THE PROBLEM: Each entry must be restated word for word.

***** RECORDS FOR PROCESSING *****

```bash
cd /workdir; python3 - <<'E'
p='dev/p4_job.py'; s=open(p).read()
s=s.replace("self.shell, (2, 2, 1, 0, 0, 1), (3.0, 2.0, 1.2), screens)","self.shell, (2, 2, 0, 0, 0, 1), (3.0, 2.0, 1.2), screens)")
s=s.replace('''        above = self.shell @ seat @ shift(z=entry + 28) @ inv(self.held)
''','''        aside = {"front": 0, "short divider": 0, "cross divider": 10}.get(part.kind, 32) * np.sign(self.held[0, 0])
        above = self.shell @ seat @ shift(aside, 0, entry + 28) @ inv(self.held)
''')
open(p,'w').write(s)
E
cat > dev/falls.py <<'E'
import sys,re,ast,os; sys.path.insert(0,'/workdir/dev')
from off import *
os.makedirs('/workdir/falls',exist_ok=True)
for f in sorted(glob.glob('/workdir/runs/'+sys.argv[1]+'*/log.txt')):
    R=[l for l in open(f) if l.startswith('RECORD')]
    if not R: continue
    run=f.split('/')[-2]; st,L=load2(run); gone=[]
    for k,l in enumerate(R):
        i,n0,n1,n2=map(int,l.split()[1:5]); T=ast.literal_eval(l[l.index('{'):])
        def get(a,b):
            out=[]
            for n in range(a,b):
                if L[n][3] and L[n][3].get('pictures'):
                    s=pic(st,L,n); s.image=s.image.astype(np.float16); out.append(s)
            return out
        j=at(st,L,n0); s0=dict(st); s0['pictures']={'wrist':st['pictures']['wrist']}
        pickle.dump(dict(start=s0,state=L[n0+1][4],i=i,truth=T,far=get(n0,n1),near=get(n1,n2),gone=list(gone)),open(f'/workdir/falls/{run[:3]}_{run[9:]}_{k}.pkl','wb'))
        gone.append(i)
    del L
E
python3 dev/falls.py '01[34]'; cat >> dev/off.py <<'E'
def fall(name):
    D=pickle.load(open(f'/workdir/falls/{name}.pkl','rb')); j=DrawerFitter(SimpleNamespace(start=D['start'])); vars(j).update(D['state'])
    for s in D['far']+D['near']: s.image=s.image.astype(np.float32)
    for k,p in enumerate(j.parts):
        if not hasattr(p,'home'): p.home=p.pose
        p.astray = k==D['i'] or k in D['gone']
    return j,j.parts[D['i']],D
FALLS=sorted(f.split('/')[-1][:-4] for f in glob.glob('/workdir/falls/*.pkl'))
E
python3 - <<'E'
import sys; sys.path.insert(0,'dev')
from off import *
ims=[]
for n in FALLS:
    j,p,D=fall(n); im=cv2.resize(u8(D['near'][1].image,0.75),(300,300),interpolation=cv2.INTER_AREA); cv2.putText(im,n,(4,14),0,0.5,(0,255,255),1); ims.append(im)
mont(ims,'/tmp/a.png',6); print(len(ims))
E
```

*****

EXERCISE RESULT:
```bash
cd /workdir; python3 - <<'E'
p='dev/p4_job.py'; s=open(p).read()
s=s.replace("self.shell, (2, 2, 1, 0, 0, 1), (3.0, 2.0, 1.2), screens)","self.shell, (2, 2, 0, 0, 0, 1), (3.0, 2.0, 1.2), screens)")
s=s.replace('''        above = self.shell @ seat @ shift(z=entry + 28) @ inv(self.held)
''','''        aside = {"front": 0, "short divider": 0, "cross divider": 10}.get(part.kind, 32) * np.sign(self.held[0, 0])
        above = self.shell @ seat @ shift(aside, 0, entry + 28) @ inv(self.held)
''')
open(p,'w').write(s)
E
cat > dev/falls.py <<'E'
import sys,re,ast,os; sys.path.insert(0,'/workdir/dev')
from off import *
os.makedirs('/workdir/falls',exist_ok=True)
for f in sorted(glob.glob('/workdir/runs/'+sys.argv[1]+'*/log.txt')):
    R=[l for l in open(f) if l.startswith('RECORD')]
    if not R: continue
    run=f.split('/')[-2]; st,L=load2(run); gone=[]
    for k,l in enumerate(R):
        i,n0,n1,n2=map(int,l.split()[1:5]); T=ast.literal_eval(l[l.index('{'):])
        def get(a,b):
            out=[]
            for n in range(a,b):
                if L[n][3] and L[n][3].get('pictures'):
                    s=pic(st,L,n); s.image=s.image.astype(np.float16); out.append(s)
            return out
        j=at(st,L,n0); s0=dict(st); s0['pictures']={'wrist':st['pictures']['wrist']}
        pickle.dump(dict(start=s0,state=L[n0+1][4],i=i,truth=T,far=get(n0,n1),near=get(n1,n2),gone=list(gone)),open(f'/workdir/falls/{run[:3]}_{run[9:]}_{k}.pkl','wb'))
        gone.append(i)
    del L
E
python3 dev/falls.py '01[34]'; cat >> dev/off.py <<'E'
def fall(name):
    D=pickle.load(open(f'/workdir/falls/{name}.pkl','rb')); j=DrawerFitter(SimpleNamespace(start=D['start'])); vars(j).update(D['state'])
    for s in D['far']+D['near']: s.image=s.image.astype(np.float32)
    for k,p in enumerate(j.parts):
        if not hasattr(p,'home'): p.home=p.pose
        p.astray = k==D['i'] or k in D['gone']
    return j,j.parts[D['i']],D
FALLS=sorted(f.split('/')[-1][:-4] for f in glob.glob('/workdir/falls/*.pkl'))
E
python3 - <<'E'
import sys; sys.path.insert(0,'dev')
from off import *
ims=[]
for n in FALLS:
    j,p,D=fall(n); im=cv2.resize(u8(D['near'][1].image,0.75),(300,300),interpolation=cv2.INTER_AREA); cv2.putText(im,n,(4,14),0,0.5,(0,255,255),1); ims.append(im)
mont(ims,'/tmp/a.png',6); print(len(ims))
E
```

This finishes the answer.